The proposal by the governments of Argentina, Brazil, Gabon, South Africa and Uruguay, received only 38 votes in its favor out of 64, falling short of the three-quarters majority needed to come into effect.

“It’s a disappointment that the proposal for a South Atlantic whale sanctuary has again been defeated by those nations with a vested interest in killing whales for profit,” Kitty Block, vice president of the Humane Society International, said in an emailed statement to International Business Times. “With the clear need to create a safe haven sanctuary for whales under threat not merely from the potential resumption of whaling, but from death from entanglement in fishing gear, marine pollution, and injury from ship strikes, whose populations are still struggling to recover following decades of merciless commercial whaling in the twentieth century, it is a tragedy that Japan and its allies yet again blocked this proposal.”

Among the 24 countries that voted against the proposal — which, if passed, would have banned commercial hunting of whales in an eight-million-square-mile sanctuary — were Iceland, Japan and Norway.

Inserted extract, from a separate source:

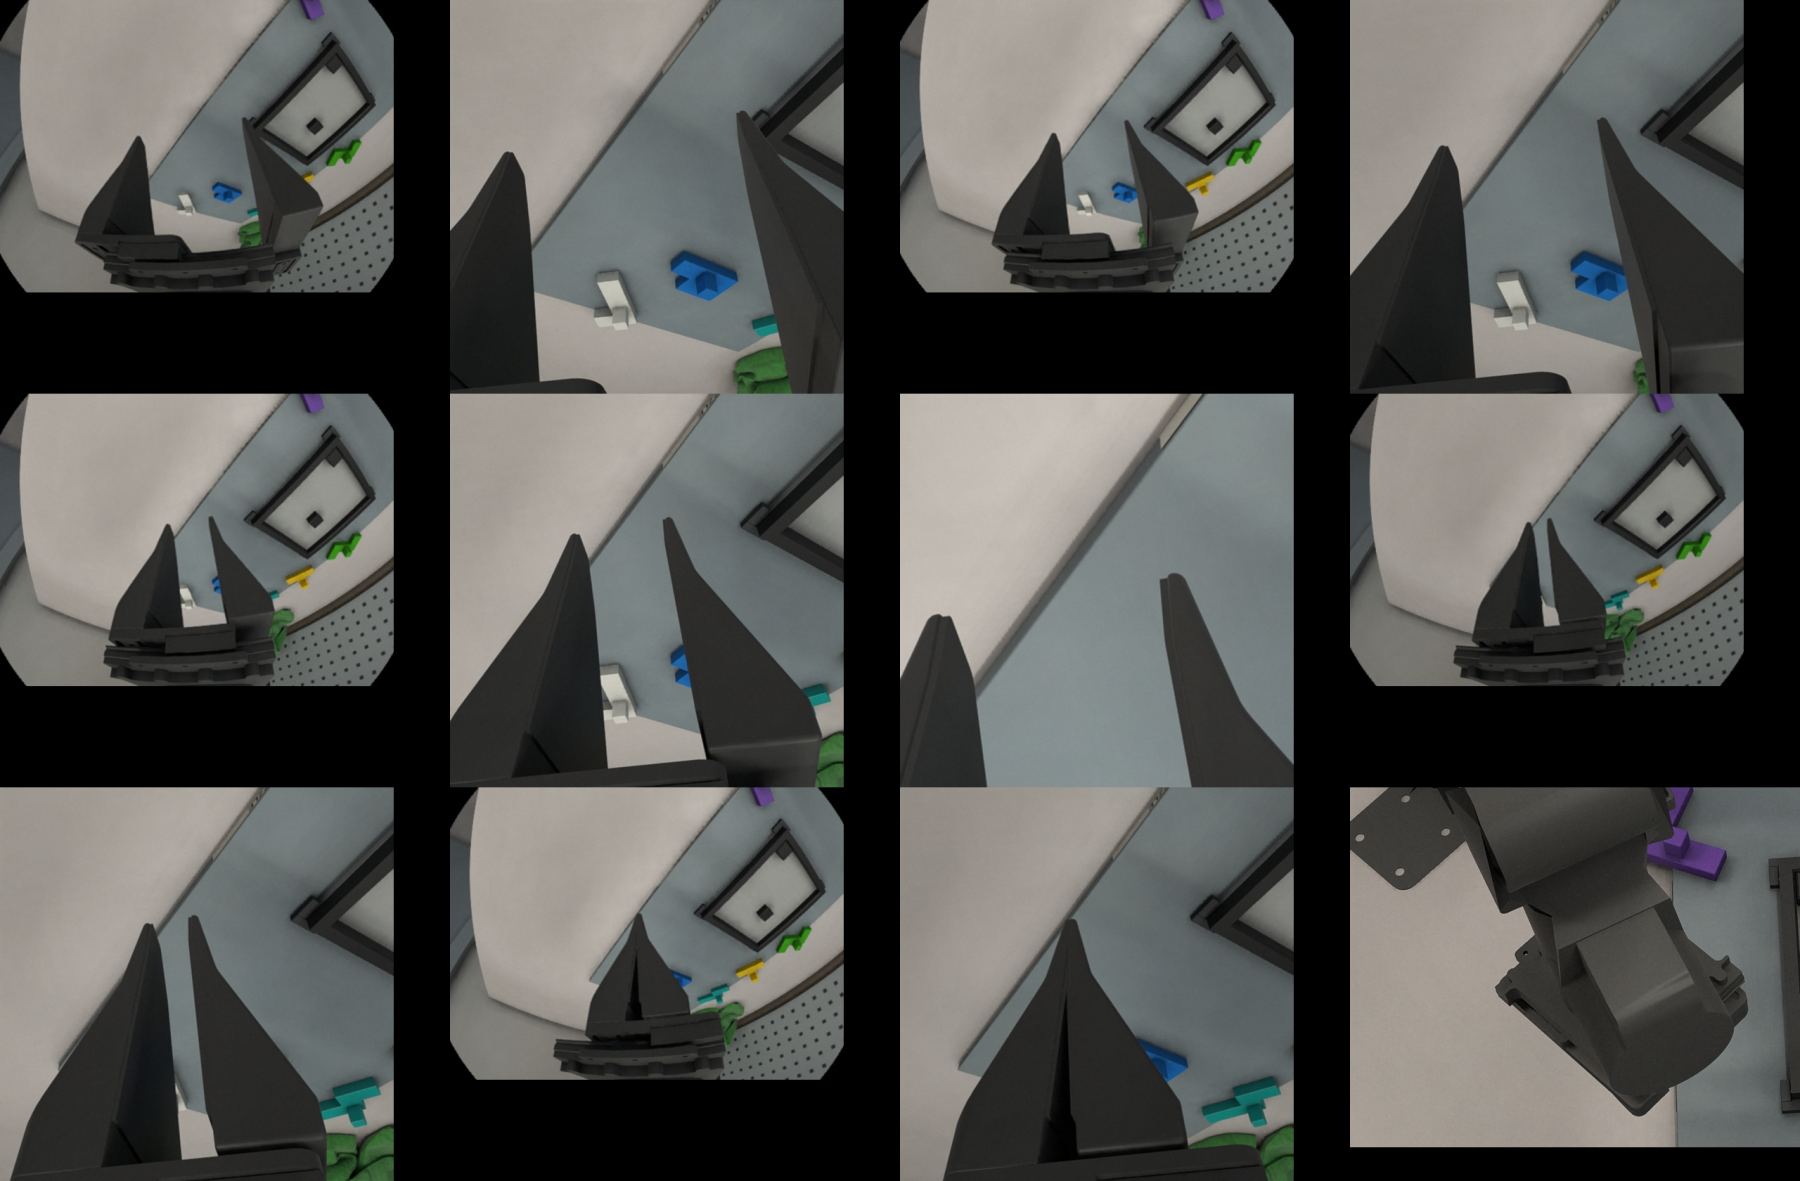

Two others abstained.

While opponents of the proposal, including Japan, argue that creation of such a sanctuary is not based on scientific evidence and is incompatible with international law, supporters say that doing so is urgently needed to protect the marine mammals, as over 70 percent of the estimated three million whales killed between 1990 and 1999 were in the Southern Hemisphere.

“There was no legitimate reason to block passage of the proposal except for spite and opposition to the conservation agenda of nations in the region,” Block said.

The biggest issue at the IWC conference, which began Monday, was Japan’s yearly whale hunt.

According to an estimate by the World Wide Fund for Nature, Japan has killed over 8,200 minke whales in the Antarctic since 1986, in an apparent defiance of an international moratorium on commercial whaling. In 2014, the International Court of Justice ruled that Japan's annual whale hunt was part of a commercial venture, and not intended for research, as claimed by the Japanese government.

Following the ruling, the country stopped its whaling activities for a year, only to resume it the following year. On its part, Japan has long maintained that most whale species are not endangered and eating whale is part of Japanese culture. Attempts to stop the whale hunt are perceived by many Japanese as a threat to their culture and tradition.

“This year also marks the 30th 'anniversary' since the moratorium on commercial whaling started in 1986. Japan’s position has been consistent and open throughout this time — that the moratorium on commercial whaling should and could be lifted on a stock-by-stock basis based on sound scientific advice,” the Japanese government said in its opening statement at the IWC conference Monday. “One must ask once again seriously whether the practically indefinite extension of the moratorium on commercial whaling does not amount to the alteration of the object and purpose of the ICRW [International Convention for the Regulation of Whaling].”